Ready for the RHEL world

Next Thursday, Canonical will open the internet floodgates and allow end user downloads of Ubuntu 10.04 Server Edition, the latest and perhaps most significant release for servers in the British company's six year history.

Ubuntu 10.04 is what Canonical calls a Long Term Support (LTS) release, which means Canonical guarantees it will provide updates for five years, including updates for new iron as it comes along from X64 chip bakers and server makers, security patches and updates to the Ubuntu stack. LTS releases are what most companies want when they deploy an operating system platform, and each of the prior two LTS releases have enabled Canonical to get more traction not just among Ubuntu enthusiasts (who would deploy Ubuntu Server Edition on gear with its 18-month support just fine), but with application software makers and hardware providers who want to certify the software once and sell it for many years.

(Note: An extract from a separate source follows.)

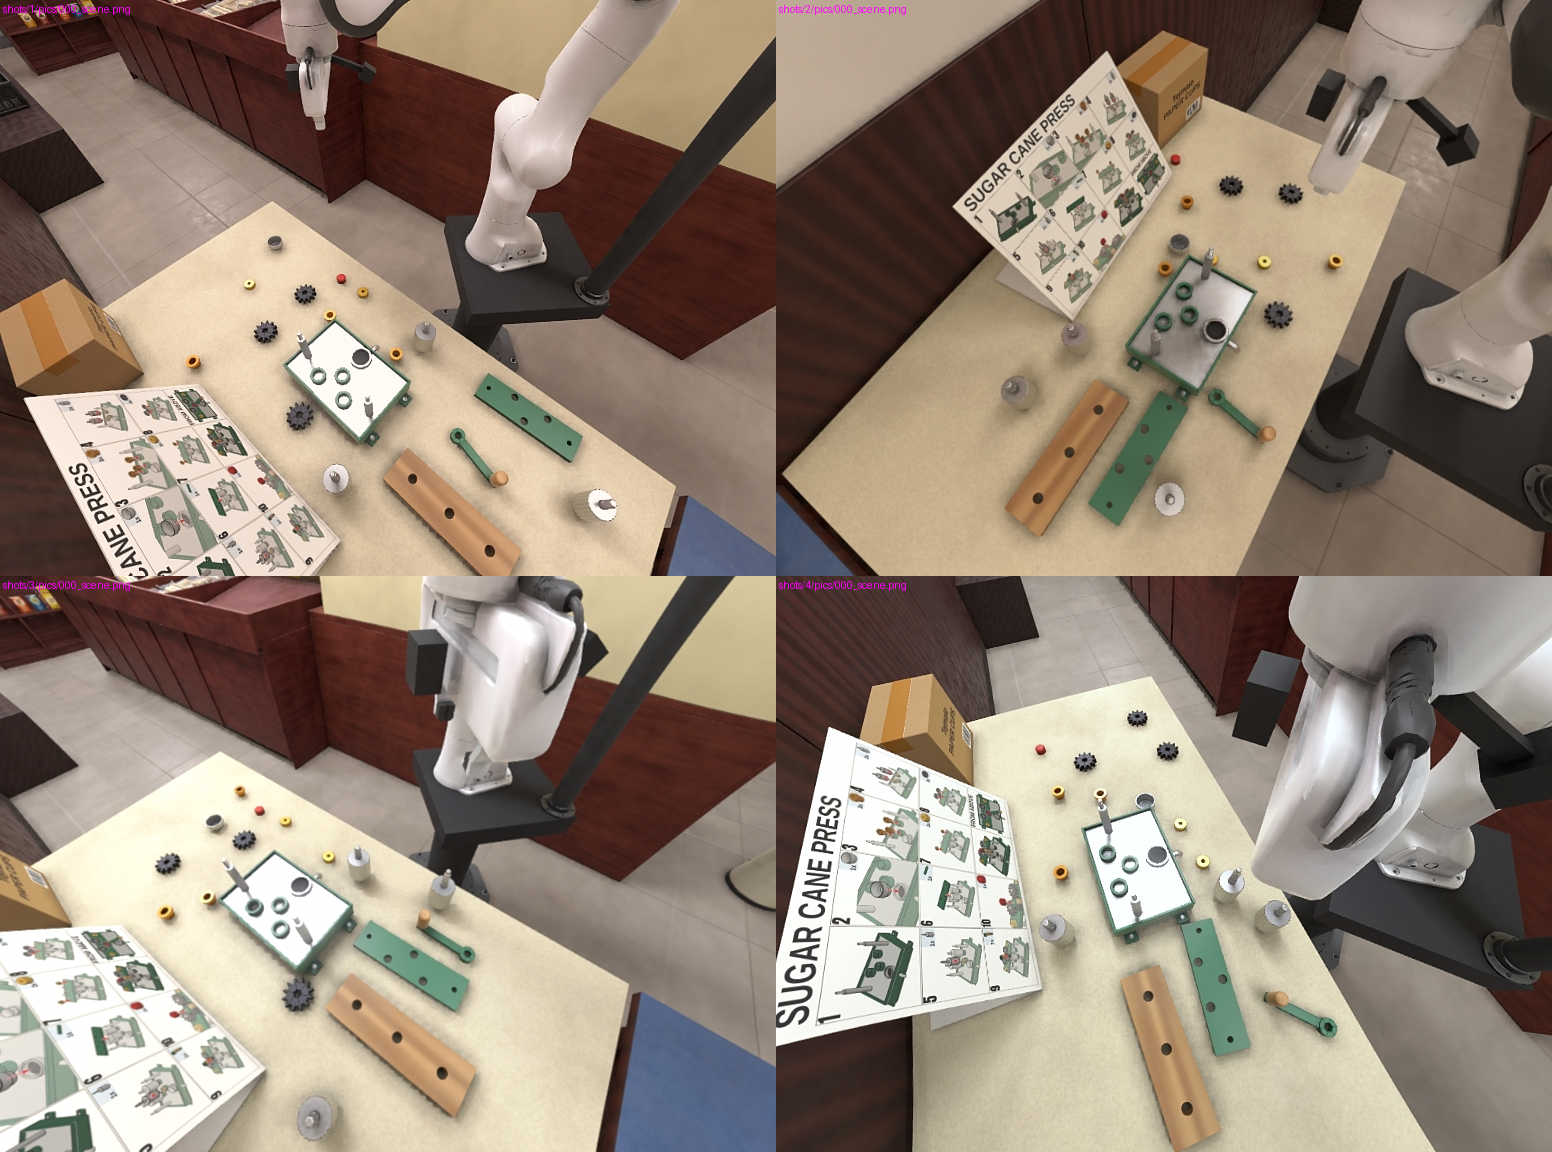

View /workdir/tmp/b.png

In some respects, the LTS tag is the most important feature of the Ubuntu 10.04 Server Edition that ships on April 29.

Not that this undercuts the work the Ubuntu project and its Canonical sponsor has done to put together a modern server release that companies will want to use for a number of years in production. And it has all the latest features available from the Linux and open source communities that create software for the Linux kernel.

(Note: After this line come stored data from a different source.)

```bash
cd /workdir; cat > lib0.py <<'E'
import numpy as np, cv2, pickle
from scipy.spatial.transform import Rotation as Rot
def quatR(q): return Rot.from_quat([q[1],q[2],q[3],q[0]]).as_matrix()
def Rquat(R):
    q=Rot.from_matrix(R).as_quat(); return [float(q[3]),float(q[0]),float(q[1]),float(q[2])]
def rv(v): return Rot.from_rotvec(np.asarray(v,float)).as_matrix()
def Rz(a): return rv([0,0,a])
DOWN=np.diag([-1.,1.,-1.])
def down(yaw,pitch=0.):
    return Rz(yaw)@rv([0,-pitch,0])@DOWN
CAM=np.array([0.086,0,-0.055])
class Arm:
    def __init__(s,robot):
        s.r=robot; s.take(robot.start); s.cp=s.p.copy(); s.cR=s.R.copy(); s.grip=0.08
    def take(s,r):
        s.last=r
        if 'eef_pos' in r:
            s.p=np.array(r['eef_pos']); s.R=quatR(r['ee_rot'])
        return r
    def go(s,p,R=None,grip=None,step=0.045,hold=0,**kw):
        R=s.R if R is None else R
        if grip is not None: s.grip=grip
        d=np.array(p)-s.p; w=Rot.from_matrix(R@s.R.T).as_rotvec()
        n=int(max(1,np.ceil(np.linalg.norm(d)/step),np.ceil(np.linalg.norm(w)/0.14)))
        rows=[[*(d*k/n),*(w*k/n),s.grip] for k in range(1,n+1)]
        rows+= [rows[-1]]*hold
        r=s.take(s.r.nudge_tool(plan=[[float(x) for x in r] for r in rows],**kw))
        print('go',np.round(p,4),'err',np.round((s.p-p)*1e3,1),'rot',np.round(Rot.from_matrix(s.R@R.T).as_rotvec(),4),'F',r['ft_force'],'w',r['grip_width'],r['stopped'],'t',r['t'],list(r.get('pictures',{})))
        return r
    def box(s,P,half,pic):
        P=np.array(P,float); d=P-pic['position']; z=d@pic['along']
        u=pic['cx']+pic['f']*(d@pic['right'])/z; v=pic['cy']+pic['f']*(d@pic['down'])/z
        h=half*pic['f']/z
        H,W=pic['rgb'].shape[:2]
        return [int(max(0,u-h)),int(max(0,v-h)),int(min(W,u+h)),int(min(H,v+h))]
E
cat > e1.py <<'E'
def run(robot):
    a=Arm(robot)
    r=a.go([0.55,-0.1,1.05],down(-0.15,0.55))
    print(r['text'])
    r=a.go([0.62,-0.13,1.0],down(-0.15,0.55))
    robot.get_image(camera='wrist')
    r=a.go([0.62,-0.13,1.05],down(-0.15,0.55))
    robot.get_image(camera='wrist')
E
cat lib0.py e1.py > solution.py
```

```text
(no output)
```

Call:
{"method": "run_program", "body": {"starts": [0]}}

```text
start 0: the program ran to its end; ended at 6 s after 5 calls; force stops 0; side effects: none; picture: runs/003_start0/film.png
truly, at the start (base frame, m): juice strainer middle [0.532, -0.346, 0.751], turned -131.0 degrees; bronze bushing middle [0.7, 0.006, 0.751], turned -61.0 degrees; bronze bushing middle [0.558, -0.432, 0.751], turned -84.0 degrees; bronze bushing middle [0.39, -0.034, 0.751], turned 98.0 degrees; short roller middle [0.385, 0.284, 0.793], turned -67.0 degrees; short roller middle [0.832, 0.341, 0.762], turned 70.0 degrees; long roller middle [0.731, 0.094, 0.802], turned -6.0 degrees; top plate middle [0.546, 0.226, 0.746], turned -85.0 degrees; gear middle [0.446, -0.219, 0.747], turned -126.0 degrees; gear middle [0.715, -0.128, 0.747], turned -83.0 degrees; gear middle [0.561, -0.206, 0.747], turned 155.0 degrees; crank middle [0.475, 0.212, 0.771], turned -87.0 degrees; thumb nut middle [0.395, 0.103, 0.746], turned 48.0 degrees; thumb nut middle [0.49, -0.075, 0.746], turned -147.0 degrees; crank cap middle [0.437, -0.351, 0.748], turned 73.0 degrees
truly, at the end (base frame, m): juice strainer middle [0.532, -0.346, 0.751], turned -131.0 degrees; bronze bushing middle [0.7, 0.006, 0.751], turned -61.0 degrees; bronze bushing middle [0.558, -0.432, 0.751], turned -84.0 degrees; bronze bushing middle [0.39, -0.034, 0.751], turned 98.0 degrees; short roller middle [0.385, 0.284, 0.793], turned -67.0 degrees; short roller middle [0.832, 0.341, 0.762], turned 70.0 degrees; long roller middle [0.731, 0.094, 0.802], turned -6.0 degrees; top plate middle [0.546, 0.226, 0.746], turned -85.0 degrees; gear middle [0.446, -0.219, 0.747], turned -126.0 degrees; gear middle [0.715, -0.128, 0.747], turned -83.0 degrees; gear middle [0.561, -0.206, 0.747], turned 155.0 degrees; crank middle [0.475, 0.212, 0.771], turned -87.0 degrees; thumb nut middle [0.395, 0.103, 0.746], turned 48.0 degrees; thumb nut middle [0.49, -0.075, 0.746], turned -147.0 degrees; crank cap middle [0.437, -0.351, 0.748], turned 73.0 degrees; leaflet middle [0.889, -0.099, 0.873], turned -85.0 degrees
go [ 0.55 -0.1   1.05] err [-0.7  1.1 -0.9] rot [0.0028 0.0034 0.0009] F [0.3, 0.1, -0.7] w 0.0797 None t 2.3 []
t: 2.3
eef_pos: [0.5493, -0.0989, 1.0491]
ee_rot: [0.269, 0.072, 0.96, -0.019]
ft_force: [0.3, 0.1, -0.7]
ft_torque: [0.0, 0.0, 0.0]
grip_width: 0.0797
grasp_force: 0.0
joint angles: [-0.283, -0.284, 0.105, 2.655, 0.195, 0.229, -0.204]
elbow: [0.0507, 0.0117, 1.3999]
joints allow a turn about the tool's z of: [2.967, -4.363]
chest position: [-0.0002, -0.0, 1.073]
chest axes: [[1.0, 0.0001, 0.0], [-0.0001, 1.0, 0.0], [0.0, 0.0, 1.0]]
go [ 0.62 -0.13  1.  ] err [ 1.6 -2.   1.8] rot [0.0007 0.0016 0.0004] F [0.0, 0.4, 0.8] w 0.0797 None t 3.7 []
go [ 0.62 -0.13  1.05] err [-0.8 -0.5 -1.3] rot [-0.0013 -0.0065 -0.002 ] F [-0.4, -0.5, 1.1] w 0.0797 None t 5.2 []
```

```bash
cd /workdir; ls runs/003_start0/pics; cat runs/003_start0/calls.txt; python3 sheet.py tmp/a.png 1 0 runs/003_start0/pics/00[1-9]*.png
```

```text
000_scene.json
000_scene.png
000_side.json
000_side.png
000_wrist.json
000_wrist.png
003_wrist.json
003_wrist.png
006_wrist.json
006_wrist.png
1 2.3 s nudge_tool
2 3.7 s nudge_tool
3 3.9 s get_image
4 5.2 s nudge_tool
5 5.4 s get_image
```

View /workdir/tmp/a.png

"This is the freshest stack available today," says Matt Zimmerman, the chief technology officer for the Ubuntu distribution at Canonical, who adds that the features Ubuntu 10.04 Server Edition are generally more up to date than the other top-tier Linux releases. (Zimmerman did not mention those others by name, but you know who you are, Red Hat and Novell and by extension CentOS and Oracle). Another difference between Ubuntu Server Edition and its peers, says Zimmerman, is that Canonical puts out the early builds, betas, and production releases as open source, compiled binaries, and AMI images for Amazon's EC2 compute cloud at the same time through each step of the process from development to release.

Ubuntu 10.04 Server Edition, also known by the nickname "Lucid Lynx," is based on the Linux 2.6.32 kernel. The kernel is hardened with a number of features, including memory protection, module loading blocking, and address space layout randomization, and it also has feature support for the latest Xeon 5600 and 7500 processors from Intel and the current Opteron 6100s and impending Opteron 4100s from Advanced Micro Devices. These chips have their own compatibility features, so Ubuntu would work with them even if there were not tweaks to take full advantage of all the new features in the hardware.

Zimmerman says that Canonical does not certify Ubuntu at the chip level, but rather certifies the server edition to run on specific hardware platforms. The current validated hardware list is here, and it has servers from Dell, Hewlett-Packard, IBM, Oracle, Lenovo, HCL, System76, and PCS that have been put through the paces on one or more Server Edition releases. The Ubuntu releases obviously load on a much wider range of hardware, just like other Linuxes do, and none of these machines have been certified on 10.04 Server Edition since it has not been released yet. But Zimmerman expects for some 40 to 50 platforms to be certified in fairly short order, which is a big number for Ubuntu.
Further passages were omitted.